The COVID -19 pandemic has further exacerbated long-standing conflicts over national and international sovereignty, the elite governing class and its posture toward the governed, and the nature and importance of national identity. Few have written on these topics with such insight as Pierre Manent, the former director of studies at L’École des Hautes Études en Sciences Sociales, Paris, and one of the most widely respected political philosophers in Europe. Our contributing editor Nathaniel Peters interviewed Manent to help us understand better the response to COVID-19, the pandemic’s effects on our society, and the controversies surrounding identity politics in the US and France.

 

Nathaniel Peters: Over the years, you have offered repeated critiques of the idea of collective European identity and governance, and of its superiority to and replacement of national identity and national governance. You have argued that particular peoples are tied to land and culture, and that sovereignty can be effectively held only by nations of peoples, not by an international unity of nations such as the European Union.
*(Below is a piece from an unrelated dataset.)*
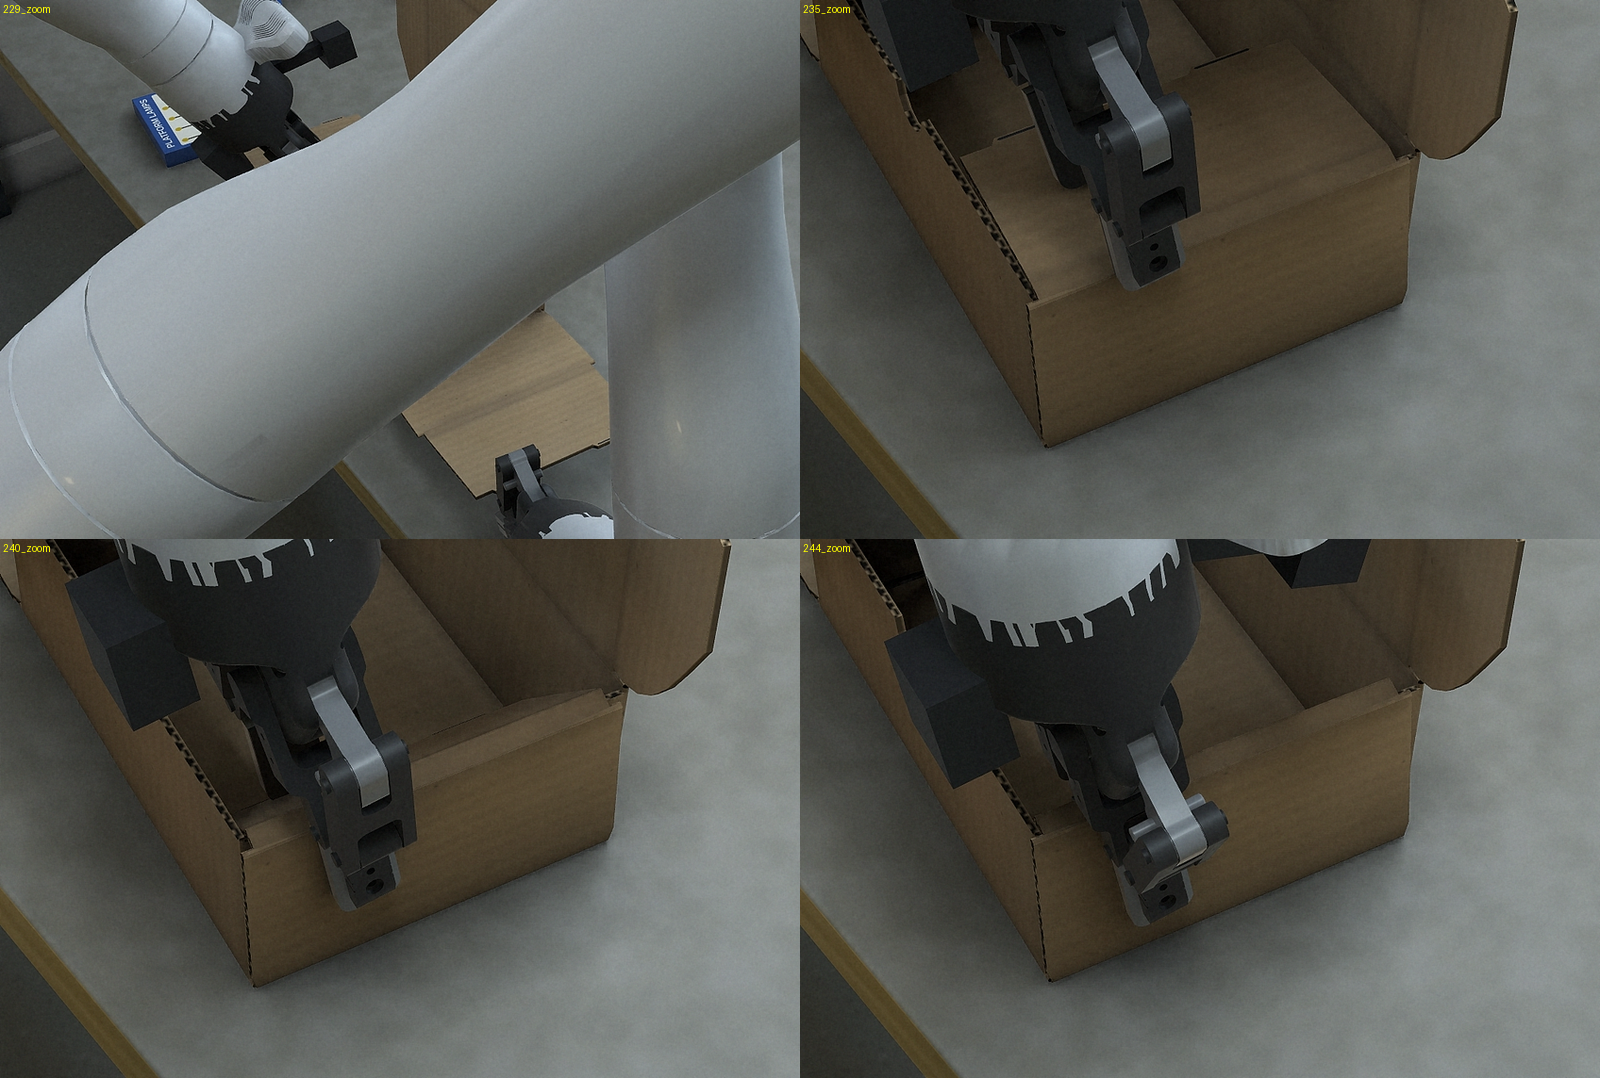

You have also analyzed the discrepancy between the views on these questions of governing elites and the people they govern. In a way, your work is prophetic of the populist movements we have seen around the globe since 2016.

How have the responses of European governments to COVID challenged or affirmed your understanding of national sovereignty, nations, and elite governance? Has COVID strengthened or weakened European identity compared to national identity? And do you see significant differences between the COVID response of the American government and those of European governments?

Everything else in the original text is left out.